A casa dos grandes pensadores
 
 
 

FÁTIMA PILLA MÜLLER

 

QUE DROGA!
         Como psicóloga trabalho há mais de 20 anos com drogadições, compartilho com as famílias que me procuram para tratamento, um intenso e dramático sofrimento. São pessoas que perderam quase tudo, ou tudo, resta-lhes apenas um fio de dignidade para manterem-se vivos. Não existe uma política de saúde pública que de suporte , nem para o alcoolismo, muito menos para as drogadições.

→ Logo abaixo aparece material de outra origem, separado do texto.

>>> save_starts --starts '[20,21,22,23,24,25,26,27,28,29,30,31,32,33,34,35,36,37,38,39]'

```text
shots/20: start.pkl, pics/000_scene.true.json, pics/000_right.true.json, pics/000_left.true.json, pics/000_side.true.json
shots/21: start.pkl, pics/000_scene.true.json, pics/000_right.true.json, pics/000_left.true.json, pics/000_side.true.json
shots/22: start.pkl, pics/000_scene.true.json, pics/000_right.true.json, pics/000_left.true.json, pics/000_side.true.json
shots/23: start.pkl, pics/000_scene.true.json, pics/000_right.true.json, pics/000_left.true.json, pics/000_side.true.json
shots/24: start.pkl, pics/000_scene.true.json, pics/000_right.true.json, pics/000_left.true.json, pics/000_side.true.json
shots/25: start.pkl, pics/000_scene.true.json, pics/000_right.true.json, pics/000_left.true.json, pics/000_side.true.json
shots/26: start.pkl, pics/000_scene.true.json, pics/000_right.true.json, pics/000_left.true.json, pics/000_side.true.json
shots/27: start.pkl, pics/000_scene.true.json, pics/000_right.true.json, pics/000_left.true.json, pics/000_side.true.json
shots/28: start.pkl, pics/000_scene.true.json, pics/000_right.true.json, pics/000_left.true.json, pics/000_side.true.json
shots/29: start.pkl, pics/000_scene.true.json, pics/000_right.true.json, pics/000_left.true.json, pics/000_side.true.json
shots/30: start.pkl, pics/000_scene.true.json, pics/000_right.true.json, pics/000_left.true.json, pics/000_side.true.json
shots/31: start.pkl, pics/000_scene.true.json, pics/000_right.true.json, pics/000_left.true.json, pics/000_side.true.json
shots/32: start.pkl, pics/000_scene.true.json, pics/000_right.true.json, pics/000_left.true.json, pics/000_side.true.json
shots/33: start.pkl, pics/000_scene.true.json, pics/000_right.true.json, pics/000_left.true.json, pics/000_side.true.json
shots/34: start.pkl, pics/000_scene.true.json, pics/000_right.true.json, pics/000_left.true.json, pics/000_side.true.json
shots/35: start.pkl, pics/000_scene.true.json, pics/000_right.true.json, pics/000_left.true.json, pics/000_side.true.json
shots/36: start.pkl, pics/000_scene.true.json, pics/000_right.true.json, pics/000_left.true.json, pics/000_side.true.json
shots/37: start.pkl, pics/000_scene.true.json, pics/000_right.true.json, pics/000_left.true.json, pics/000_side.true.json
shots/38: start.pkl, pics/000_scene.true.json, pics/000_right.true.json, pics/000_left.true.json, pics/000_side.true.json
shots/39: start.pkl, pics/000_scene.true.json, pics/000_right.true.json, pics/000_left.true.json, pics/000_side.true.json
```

O último paciente que procurei internar pelo SUS, um trabalhador de respeito, precisou ficar três dias deitado no chão da recepção com um cobertor, para tentar conseguir uma vaga em um hospital.
       Não posso negar que sofri junto com os seus familiares, era inevitável . O pior de tudo, é que estas doenças ainda tem um conceito de "vício",de  "sem-vergonhice", e não como uma verdadeira doença, com predisposição genética e tratamento acessível. Observa-se a má vontade de muitos profissionais de saúde no atendimento a estes tipos de casos, como se estes pacientes fossem malandros, que não querem trabalhar e não merecem tratamento digno, como qualquer outro doente de diabetes ou insuficiência renal.
      Na verdade, me revolto com esta ignorância dos colegas da saúde, me indigino com a falta de esclarecimento e sensibilidade. Especialmente com o governo, que ainda não percebeu que o alcoolismo e as drogadições, são problemas de saúde pública. Os acidentes de trânsito, se bem avaliados, mostrarão esta realidade, assim como a violência urbana, é resultado direto, mas as estatísticas mascaram. Louvável prender traficantes, desmanchar pontos de drogas, mas e o dependente ? Ele é o responsável pela manutenção do tráfico, se não houver consumidor, não haverá quem venda as drogas. Simples... Raciocínio lógico, linear...A velha lei da oferta e da procura que não dá para revogar...
      No entanto parece algo inacessível. A idade para o início do consumo de drogas e álcool, é cada vez mais precoce, nos últimos anos, caiu de quatorze para doze anos. Imaginem que esta criança depois de dez anos, com vinte e dois, deverá contar apenas com uma pequena parcela de seus neurônios disponíveis, por eles se afogam no álcool e se destroem com a droga. Que estrutura este jovem irá contar para sua carreira profissional, que tipo de relações afetivas ele poderá estabelecer com recursos pessoais tão avariados ?
     Deixemos de ser hipócritas fechando pontes e viadutos, é o mesmo que fechar os olhos ou  os vidros do carro nas sinaleiras... Podemos fingir que fugimos do problema, mas eles nos esperam firmes na próxima esquina. Creio que sou uma pessoa valente e corajosa, não uso armas, mas confesso que muitas vezes não saio por medo de assalto, estupro e violência. Me sinto refém de uma ameaça que está diariamente nas páginas dos jornais, me dando a nítida impressão que eu posso ser a próxima vítima, e não é  novela não, é uma cruel realidade que estamos todos inseridos sem escolha.
   No mundo inteiro, existem comunidades terapêuticas para tratamento de alcoolistas e drogaditos, custeados pelo governo ou pela sociedade, com baixíssimo custo e com uma eficáfia de 93% para aqueles que permanecem por um ano em tratamento. Não consigo compreender, porque aqui no Brasil, onde nossos índices de dependentes são altos, não conseguimos criar estes recursos de tratamento. Já me disseram que este tipo de paciente "não dá voto "... Que absurdo ! Sem contestação.  Com grande tristeza eu diria as  pessoas que tem esta percepção, que a curto prazo, eles não terão mais eleitores, estarão todos sequelados, impedidos de votar.
  Faço um apelo à comunidade, unam-se para criar recursos para tratamento do alcoolismo e drogadições, exijam do governo  medidas, leitos hospitalares, comunidades terapêuticas, atendimento digno e eficaz, apoio aos familiares, não se conformem com as negativas de atendimento, manifestem sua indignação, comuniquem o mau acolhimento, protestem, demonstrem a dor de se ter alguém querido e não ser atendido em função da ignorância e do preconceito.